北村からのメッセージ

  第121回(12月1日)増税・歳出削減論争 小泉後に思惑


 慌ただしい師走。「政府・与党一体による改革の総仕上げ」という首相の指示を受け、政府・与党は06年度の予算編成に大わらわです。予算の基礎となる公務員の総人件費削減、政府系金融機関の統廃合、医療制度改革、三位一体の改革などは、私のホームぺージでも数ヶ月に渡り解説してきましたが、「小さな政府」を目指すそれらの改革は先月末から総仕上げに入っています。しかし、「改革の本丸」とされた郵政民営化以上に役所の壁は厚く、既得権益を守ろうとする官僚の抵抗は強いようです。しかも、「歳出削減が先か、増税が先か」と財政再建の手法を巡り、有力閣僚や党3役の間で確執が生じ、マスコミはポスト小泉レースに絡めて面白おかしく報道を続けています。11月22日の立党50周年記念党大会も終わり、自民党は新たな党改革の1歩を踏み出しました。
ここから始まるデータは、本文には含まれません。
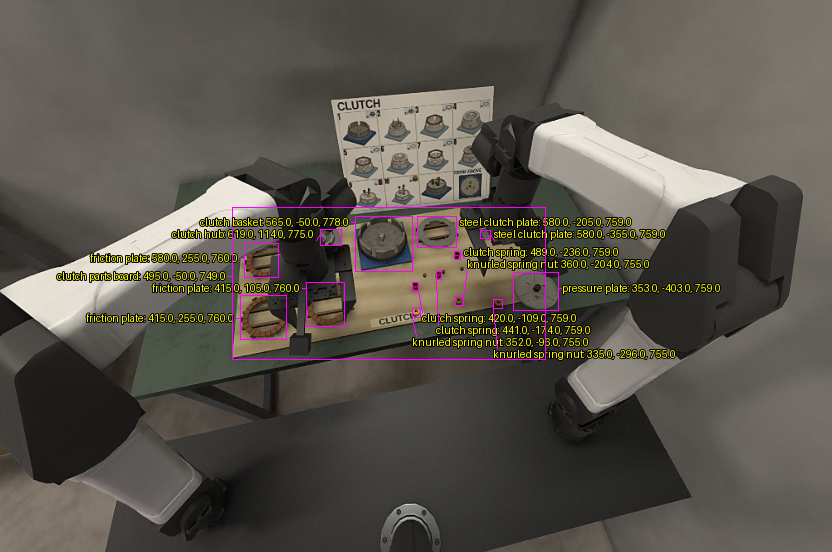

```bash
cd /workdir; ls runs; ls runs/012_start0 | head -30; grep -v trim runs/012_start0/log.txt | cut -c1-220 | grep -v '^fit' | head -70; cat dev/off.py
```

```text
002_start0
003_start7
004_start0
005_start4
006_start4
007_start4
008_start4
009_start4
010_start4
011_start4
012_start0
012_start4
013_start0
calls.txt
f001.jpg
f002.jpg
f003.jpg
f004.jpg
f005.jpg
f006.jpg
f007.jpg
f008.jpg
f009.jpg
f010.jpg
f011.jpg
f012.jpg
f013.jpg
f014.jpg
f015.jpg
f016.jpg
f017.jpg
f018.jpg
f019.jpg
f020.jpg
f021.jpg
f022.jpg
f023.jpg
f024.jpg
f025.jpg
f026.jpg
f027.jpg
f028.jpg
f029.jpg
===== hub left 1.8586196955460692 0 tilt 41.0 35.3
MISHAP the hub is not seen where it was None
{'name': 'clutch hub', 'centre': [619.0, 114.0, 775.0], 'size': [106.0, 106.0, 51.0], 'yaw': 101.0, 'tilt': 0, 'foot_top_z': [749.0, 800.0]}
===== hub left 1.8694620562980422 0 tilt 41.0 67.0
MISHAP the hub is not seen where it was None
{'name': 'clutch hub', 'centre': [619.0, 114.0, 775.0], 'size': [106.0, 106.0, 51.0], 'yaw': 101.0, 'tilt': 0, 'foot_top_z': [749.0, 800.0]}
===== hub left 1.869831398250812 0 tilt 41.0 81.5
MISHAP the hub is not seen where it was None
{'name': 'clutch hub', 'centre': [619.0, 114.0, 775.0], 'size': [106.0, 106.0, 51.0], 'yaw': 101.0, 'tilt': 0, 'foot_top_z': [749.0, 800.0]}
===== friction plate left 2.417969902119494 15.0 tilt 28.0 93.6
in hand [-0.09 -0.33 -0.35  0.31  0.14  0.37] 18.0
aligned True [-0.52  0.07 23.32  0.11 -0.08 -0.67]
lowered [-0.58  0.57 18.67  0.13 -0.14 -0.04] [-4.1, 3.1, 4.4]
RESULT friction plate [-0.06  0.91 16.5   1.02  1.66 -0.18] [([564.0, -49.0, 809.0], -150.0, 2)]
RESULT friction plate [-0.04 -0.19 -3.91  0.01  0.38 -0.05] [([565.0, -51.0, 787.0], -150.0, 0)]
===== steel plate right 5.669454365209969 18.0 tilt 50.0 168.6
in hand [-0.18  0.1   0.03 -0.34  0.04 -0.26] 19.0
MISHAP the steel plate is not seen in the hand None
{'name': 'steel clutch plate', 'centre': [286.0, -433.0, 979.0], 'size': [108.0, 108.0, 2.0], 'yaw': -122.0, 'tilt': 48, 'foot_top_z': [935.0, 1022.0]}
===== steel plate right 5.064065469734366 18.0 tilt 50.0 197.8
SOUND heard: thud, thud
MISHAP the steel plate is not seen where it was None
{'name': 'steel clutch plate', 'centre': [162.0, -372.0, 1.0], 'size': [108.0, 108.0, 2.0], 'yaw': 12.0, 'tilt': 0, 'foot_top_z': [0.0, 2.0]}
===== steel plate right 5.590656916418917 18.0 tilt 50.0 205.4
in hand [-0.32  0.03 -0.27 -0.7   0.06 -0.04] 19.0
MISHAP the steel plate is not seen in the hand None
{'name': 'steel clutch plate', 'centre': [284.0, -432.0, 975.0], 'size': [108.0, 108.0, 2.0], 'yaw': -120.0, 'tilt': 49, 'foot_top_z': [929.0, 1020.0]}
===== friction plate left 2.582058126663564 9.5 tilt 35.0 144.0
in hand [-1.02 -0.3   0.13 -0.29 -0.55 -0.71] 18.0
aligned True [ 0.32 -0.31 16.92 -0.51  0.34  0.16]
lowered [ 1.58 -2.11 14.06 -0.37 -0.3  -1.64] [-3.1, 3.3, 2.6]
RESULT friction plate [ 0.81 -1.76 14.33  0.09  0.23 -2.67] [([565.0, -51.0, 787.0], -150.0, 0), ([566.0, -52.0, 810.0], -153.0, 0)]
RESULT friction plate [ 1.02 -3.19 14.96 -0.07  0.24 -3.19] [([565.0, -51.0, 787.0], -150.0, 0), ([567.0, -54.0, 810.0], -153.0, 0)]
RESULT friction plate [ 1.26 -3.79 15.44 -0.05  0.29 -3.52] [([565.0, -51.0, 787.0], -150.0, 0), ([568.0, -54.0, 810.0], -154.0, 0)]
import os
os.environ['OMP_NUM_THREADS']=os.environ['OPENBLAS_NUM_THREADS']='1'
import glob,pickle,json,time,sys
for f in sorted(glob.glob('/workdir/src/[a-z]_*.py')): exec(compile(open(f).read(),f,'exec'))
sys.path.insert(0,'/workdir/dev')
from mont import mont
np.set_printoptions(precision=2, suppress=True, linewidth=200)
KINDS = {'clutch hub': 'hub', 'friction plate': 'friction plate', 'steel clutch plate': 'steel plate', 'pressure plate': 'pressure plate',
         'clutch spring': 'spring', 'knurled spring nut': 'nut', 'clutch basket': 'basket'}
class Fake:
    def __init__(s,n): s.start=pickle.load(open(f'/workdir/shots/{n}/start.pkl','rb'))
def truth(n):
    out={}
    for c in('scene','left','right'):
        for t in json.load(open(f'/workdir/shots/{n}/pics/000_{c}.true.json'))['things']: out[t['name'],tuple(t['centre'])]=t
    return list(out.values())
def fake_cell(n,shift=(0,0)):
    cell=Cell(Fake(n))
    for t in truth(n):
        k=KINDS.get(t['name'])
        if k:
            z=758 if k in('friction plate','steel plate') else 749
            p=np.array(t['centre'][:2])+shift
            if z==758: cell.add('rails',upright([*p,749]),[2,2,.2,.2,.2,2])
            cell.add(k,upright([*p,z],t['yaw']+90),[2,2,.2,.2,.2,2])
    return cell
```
私は副幹事長として政務調査会を担当、政策全般に目を配る立場から、立派な予算が編成できるよう日夜努力を傾注しています。

 党内論争呼んだ谷垣発言

 「税率を記さない法案はない。07年の国会に法案を提出する」――。谷垣禎一財務相は、第3次小泉改造内閣で留任が決まった10月末の深夜、消費税の引き上げを質問され、こう答えました。さらに「来年6月の骨太の方針で一定の方向感を出し、同年末の07年度税制改正作業で詰める」と具体的スケジュールに言及。その後の記者会見でも「与党の税制改正大綱などを一番素直に解釈した段取りだ」と持論を強調しました。これには前任の党政調会長当時に「党財政改革研究会」を作って消費税率引き上げと社会保障目的税化を唱えた与謝野馨経済財政担当相が同調しました。しかし、消費税制は大平正芳、中曽根康弘両内閣で導入に失敗、竹下登政権でようやく実現したものの橋本龍太郎内閣で税率の引き上げを行った結果、参院選に敗れ退陣したいわく付きの税制です。小泉首相は「在任中は消費税率を引き上げない」と何度も言明、歳出削減を優先してきました。それだけに、首相側近の中川秀直政調会長が「拙速だ」と批判すれば、首相腹心の竹中平蔵総務相も「増税先行論者は形を変えた抵抗勢力だ」と追い打ちを掛け、党内論争を引き起こしました。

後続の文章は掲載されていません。